I Love You – Now Change

Which company would you prefer to invest in?

Company A:

“Our company is a dynamic organization with the agility to quickly adapt to new market conditions.”or

Company B:

“Our company is stable, well structured, and organized. What we are doing now is a perfect basis for everything we will do in the future.”(Sounds a little like the Bush administration)

The dynamic organization that can change quickly is going to be more successful than a static organization that is set in its ways.

So how come the software industry pundits continue to try to push static programming systems over dynamic ones when dynamic systems are generally more successful? Its senseless.

In C++ and Java, the assumption is that the superclass designer knows best. Whatever interface the original developer has exposed is expected to be the perfect and complete interface for all time. There is no way to extend an existing interface without owning the source code to it.

The implementation, it is recognized, might not be exactly correct in all cases, so the implementation is left open to extension via the one mechanism made available – subclassing (maybe – Java actually allows the most arrogant developers to forbid subclassing via the ‘final’ keyword).

The problem with leaving only subclassing is that subclassing, by itself only provides for extension of the system, not for modification. Fans of Robert C Martin or Bertrand Meyer might recognize this as The Open Closed Principle. Sadly, The Open Closed Principle is only works if you happen to work for a static company like Company B.
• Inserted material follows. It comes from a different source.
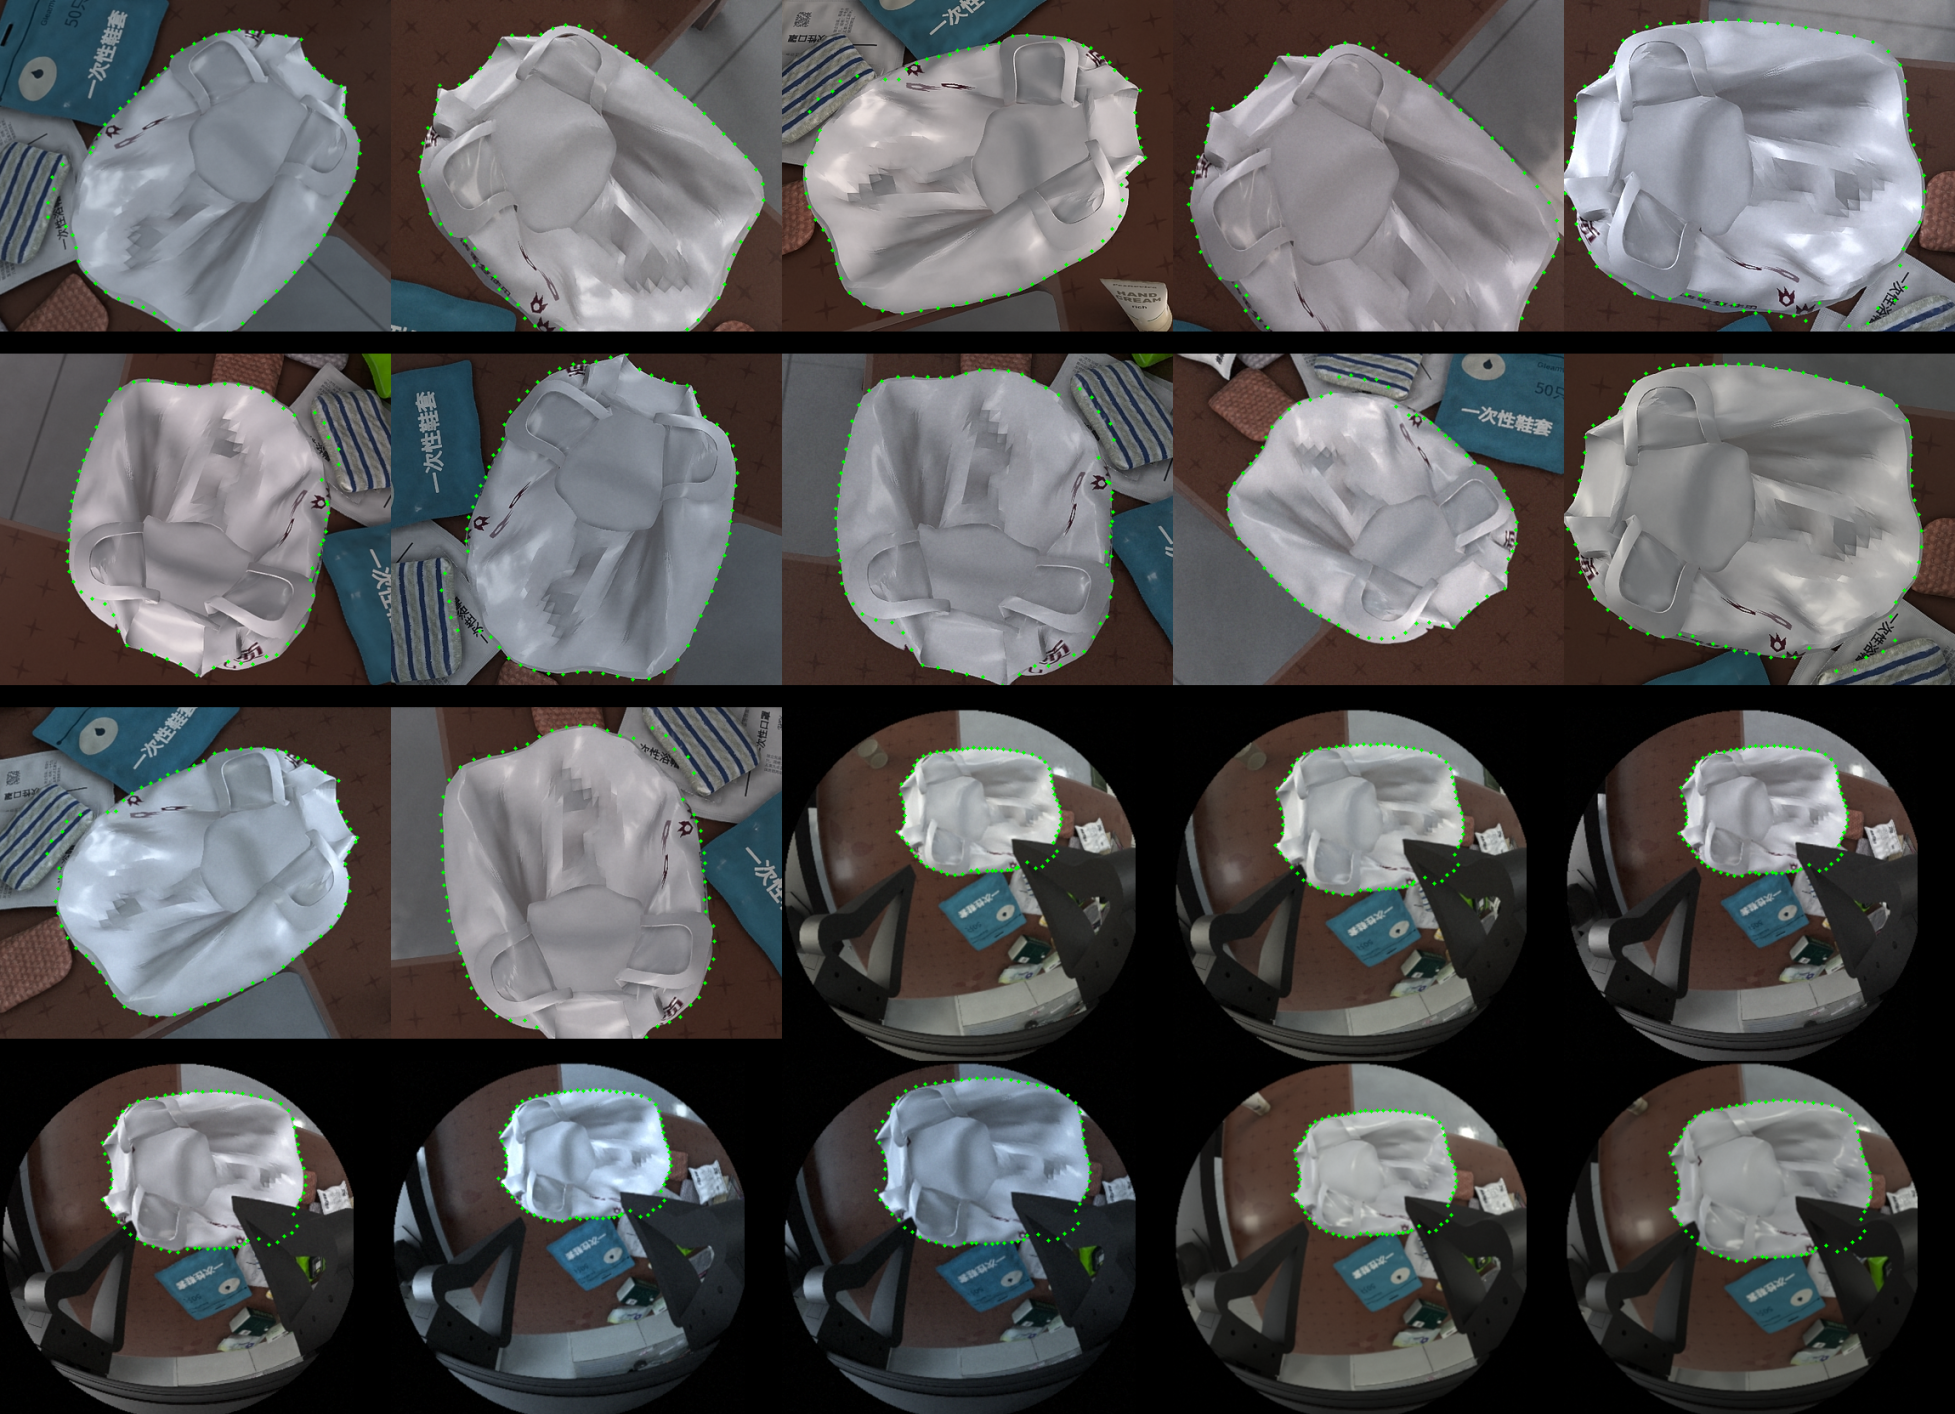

The harsh reality is that organizations are organic – they evolve and grow to adapt to new environment conditions. Failure to evolve is death. How can you modify your organization if the software that runs your organization is closed to modification by design? Worse, the underlying tools and technology on which your software is built actually work to enforce The Open Close Principle.

So how else to evolve your system? Objective C has a construct called a Method Category or more commonly just “category”. A category is a collection of methods for a class that may be loaded dynamically – or not. These are collections of additional methods to be added to existing classes. These additions may be made part of the organizations core software assets, or they can be application specific extensions that are too specialized for general consumption.

For instance, a web services application may find it convenient to add some methods to the string class for parsing up web requests, but the billing system doesn’t need this category of methods and so doesn’t bother to load it.

Categories can also make adapting an existing class to a new protocol easy. Not having a number of separate adaptor classes all over the place keeps the number of classes low and the conceptual size of the application architecture smaller.

Finally, categories can allow the user of a class to replace a buggy or inappropriately implemented method with a new implementation without having the source code.

Another useful tool is the ability to replace one class with another. The Objective C tool for this is known as “posing”. One writes a subclass of the original class and then says

[NewClass poseAs: [OldClass class]];

Now saying [OldClass new] actually constructs an instance of NewClass. This can be handy for sneaking superclasses into the class hierarchy and also for debugging around code you don’t own.

Using these techniques, along with message forwarding and delegation, subclassing takes a back seat to application assembly and drops from the most used tool to the mechanism of last resort. After all, its much better to simply arrange the classes you already have into the right structure than to create entirely new code with entirely new bugs.

Smalltalk has similar mechanisms and results in similar designs. Method categories exist and can be loaded as packages. Posing is done quite easily by replacing a class in the Smalltalk class dictionary with another class and executing a become: on all of the old classes instances. Its easy to insert new classes anywhere in the hierarchy and all of the code is easily accessible and modifiable. Subclassing in Smalltalk application development is a relatively rare event.

Of course, if you’re sure you know what you’re doing – perhaps Java and C++ are the right languages. If you’re sure, that is.